Missing White Woman Syndrome: The Problem With Crime Fiction

I love a good murder mystery.

Unfortunately, I often end up reading terrible ones instead. That is my current situation: I’m halfway through CJ Box’s crime novel The Highway, which was inspired by the real-life Highway Serial Killings Initiative. I’ve read a lot of true crime books and articles (one of the best longform essays I’ve read is The Truck Stop Killer in GQ), so I was familiar with ViCAP and the initiative long before picking up Box’s book.

Here’s the thing: he’s done an awful, awful job of writing about this issue. Box falls headlong into a series of tropes which have been overused and exhausted in crime fiction. The hardboiled “old-school” detective who delivers drunken Batman rants like this:

The tough single mother up-and-coming woman cop who silently frets about her figure (as all women surely must) and has pressing worries like this:

Wow! As a leftist, I’m flattered at CJ Box’s piercing criticism of us. How dare this woman turn off all the lights! True red-blooded Americans must bathe themselves in a fluorescent glow at all times. And he sure got me right with that whole business line. My burning hatred of all forms of business is why I have chosen to live underground and farm mushrooms for sustenance. I’m actually writing this post on a shiitake right now.

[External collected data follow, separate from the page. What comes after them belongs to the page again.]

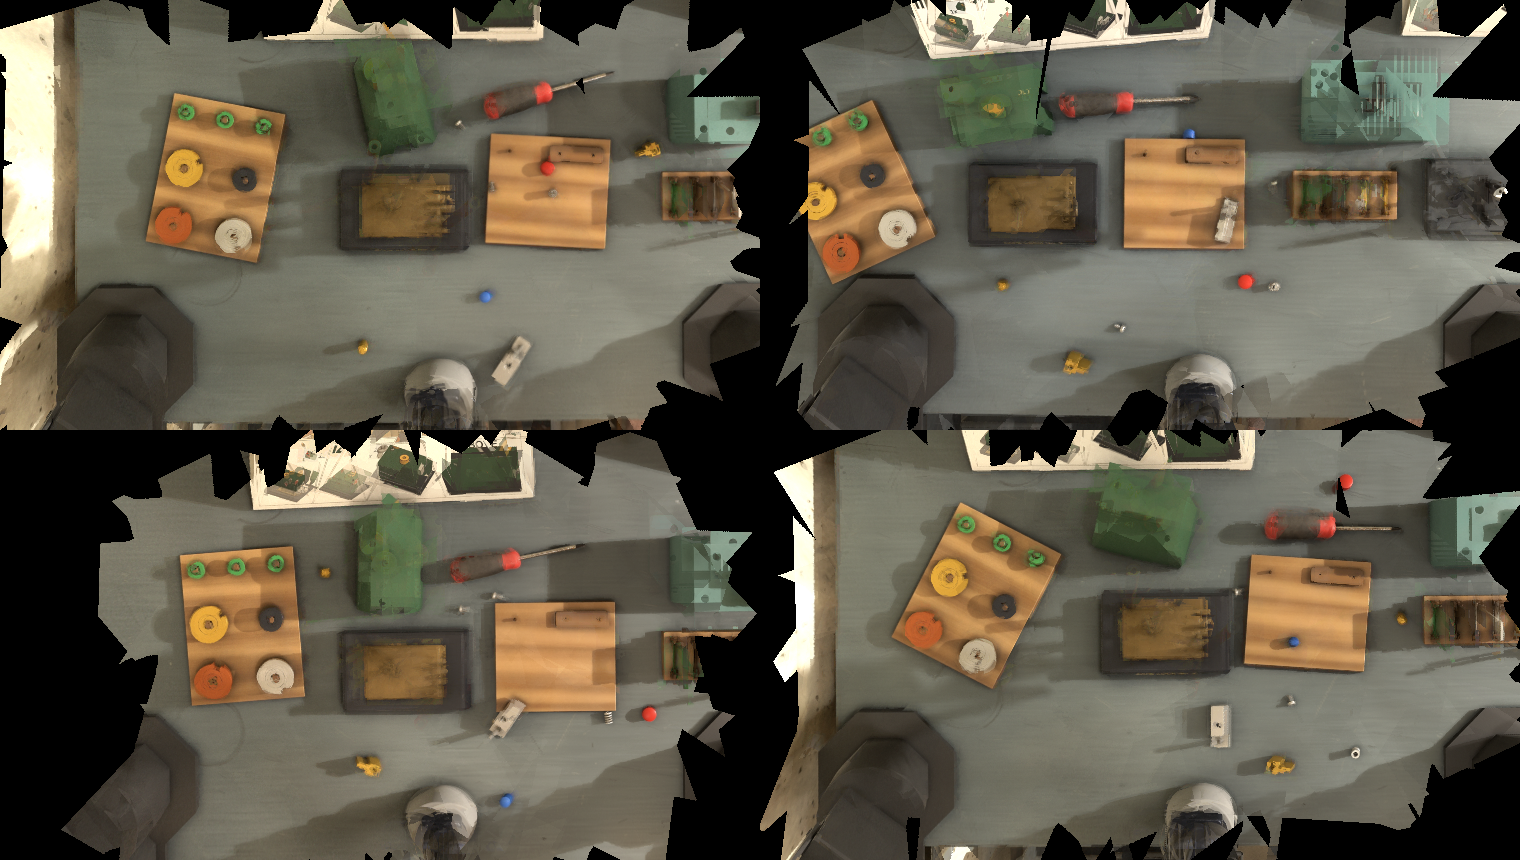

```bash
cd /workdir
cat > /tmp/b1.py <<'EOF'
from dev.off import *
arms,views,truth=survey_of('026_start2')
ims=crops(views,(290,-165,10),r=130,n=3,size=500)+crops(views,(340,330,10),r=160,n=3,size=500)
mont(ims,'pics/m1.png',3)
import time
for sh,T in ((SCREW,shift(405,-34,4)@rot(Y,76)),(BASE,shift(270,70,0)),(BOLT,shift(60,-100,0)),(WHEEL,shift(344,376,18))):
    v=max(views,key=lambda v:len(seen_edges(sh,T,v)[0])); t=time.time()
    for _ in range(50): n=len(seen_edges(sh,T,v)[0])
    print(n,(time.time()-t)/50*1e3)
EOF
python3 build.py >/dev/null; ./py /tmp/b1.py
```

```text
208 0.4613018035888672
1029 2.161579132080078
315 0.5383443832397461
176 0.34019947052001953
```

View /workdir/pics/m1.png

No, Box, leftists don’t have some vague irrational hatred of “business”. Leftists despise the inequalities produced by a capitalist system which has historically thrown so many (especially Black and Indigenous people) under the bus when it comes to healthcare, equal pay, and housing. Your flat caricature of a shrill leftist woman is disingenuous and, frankly, misogynistic.

Ah, speaking of misogyny, we haven’t even touched on the rest of the female characters:

The eighteen-year-old who’s described in uncomfortably sexual ways, labelled a “slut” for being flirty, and depicted as a shallow weak little airhead.

Her sixteen-year-old sister who’s shown as “the responsible one”, but most of her inner dialogue is just internalised misogynistic thoughts about how dumb and slutty her sister is.

The serial killer’s unknowing mother, whom Box describes as monstrous for the crime of… being fat (side-note, Box really hates the idea of women being anything but stick-thin and smoking hot. He deliberately uses repulsive, mean language to describe women who dare to stray beyond these categories).

Box’s plot kicks in when the two teenagers go missing, kidnapped by a long-haul trucker who moonlights as a serial rapist and murderer. There are parts of the novel which are genuinely gripping – Box does a great job of highlight the disturbing thought patterns of his as-yet-nameless murderer – but the effect is dampened by the fact that everyone is so damn unlikeable. Even the heroes disgust me.

And then there’s the biggest crime in this novel, the part which makes me wonder why it was considered so remarkable that it got its own ABC show. To put it simply, The Highway is blindingly, implausibly white. Every single named main character, from the detectives to the missing girls to the kidnapped sex worker, is white. Why is this a problem? The Highway is set in Montana, where over one-fourth of missing people are Indigenous. The issue of Indigenous women and children being subject to assault, kidnapping, and murder is so extensive that a term for it has been coined the US and Canada: MMIW, or Missing and Murdered Indigenous Women. The disappearances rise sharply along highways, particularly those which cut through long desolate stretches of countryside: in British Columbia, the Prince Rupert Highway is known as the “Highway of Tears” due to the sheer number of women and children (mostly Indigenous) who have disappeared or been found dead alongside the road.

Only recently have police forces even acknowledged that MMIW is a problem; historically, Native women who have vanished were labelled as “runaways” and “prostitutes”, and dismissed by the authorities. This is how the serial killer Robert Pickton, who targeted sex workers in Vancouver (also mostly Indigenous women), was able to get away with his gruesome crimes for years. This is why nobody bothered to convict the men who killed Helen Betty Osborne for nearly two decades. The media and the police have long neglected cases involving Indigenous women, while lavishing attention on the disappearances of young wealthy white women.

CJ Box could have remedied this. CJ Box could have shone (or “shined”, as he puts it) a spotlight on the horrific issue of MMIW. He had the perfect setting and theme to do so – and yet, once again, The Highway falls into the pattern of Missing White Woman Syndrome, where all the women who are targeted are white. This does not reflect the reality we live in. This reinforces the idea that it’s only important to humanise and relay the stories of white women who are subject to crime. CJ Box could have broken the trend, but he didn’t.

Oh, and when his protagonists overhear overt racism, they don’t react. They are dead silent at moments like when another character refers to a “shithead Iraqi or Pakistani tourista” dying horribly. They don’t even bother to think that this kind of statement is gross. They have much more pressing concerns, like defending good white American churchgoers from evil leftists and planting evidence to frame people they just don’t like.